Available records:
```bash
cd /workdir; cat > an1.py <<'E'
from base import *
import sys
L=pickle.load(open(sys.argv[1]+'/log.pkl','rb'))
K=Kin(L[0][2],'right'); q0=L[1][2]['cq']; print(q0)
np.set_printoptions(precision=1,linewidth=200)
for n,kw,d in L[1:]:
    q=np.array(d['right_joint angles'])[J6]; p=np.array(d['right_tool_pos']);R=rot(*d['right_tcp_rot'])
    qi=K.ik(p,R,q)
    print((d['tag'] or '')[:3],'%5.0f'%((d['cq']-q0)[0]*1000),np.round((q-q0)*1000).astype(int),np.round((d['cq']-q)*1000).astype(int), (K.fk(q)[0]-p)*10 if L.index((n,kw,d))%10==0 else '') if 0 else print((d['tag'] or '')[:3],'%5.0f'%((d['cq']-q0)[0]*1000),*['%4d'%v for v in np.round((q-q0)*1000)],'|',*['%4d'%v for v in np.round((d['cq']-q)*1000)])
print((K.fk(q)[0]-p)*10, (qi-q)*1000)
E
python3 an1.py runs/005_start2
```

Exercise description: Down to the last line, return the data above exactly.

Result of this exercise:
```bash
cd /workdir; cat > an1.py <<'E'
from base import *
import sys
L=pickle.load(open(sys.argv[1]+'/log.pkl','rb'))
K=Kin(L[0][2],'right'); q0=L[1][2]['cq']; print(q0)
np.set_printoptions(precision=1,linewidth=200)
for n,kw,d in L[1:]:
    q=np.array(d['right_joint angles'])[J6]; p=np.array(d['right_tool_pos']);R=rot(*d['right_tcp_rot'])
    qi=K.ik(p,R,q)
    print((d['tag'] or '')[:3],'%5.0f'%((d['cq']-q0)[0]*1000),np.round((q-q0)*1000).astype(int),np.round((d['cq']-q)*1000).astype(int), (K.fk(q)[0]-p)*10 if L.index((n,kw,d))%10==0 else '') if 0 else print((d['tag'] or '')[:3],'%5.0f'%((d['cq']-q0)[0]*1000),*['%4d'%v for v in np.round((q-q0)*1000)],'|',*['%4d'%v for v in np.round((d['cq']-q)*1000)])
print((K.fk(q)[0]-p)*10, (qi-q)*1000)
E
python3 an1.py runs/005_start2
```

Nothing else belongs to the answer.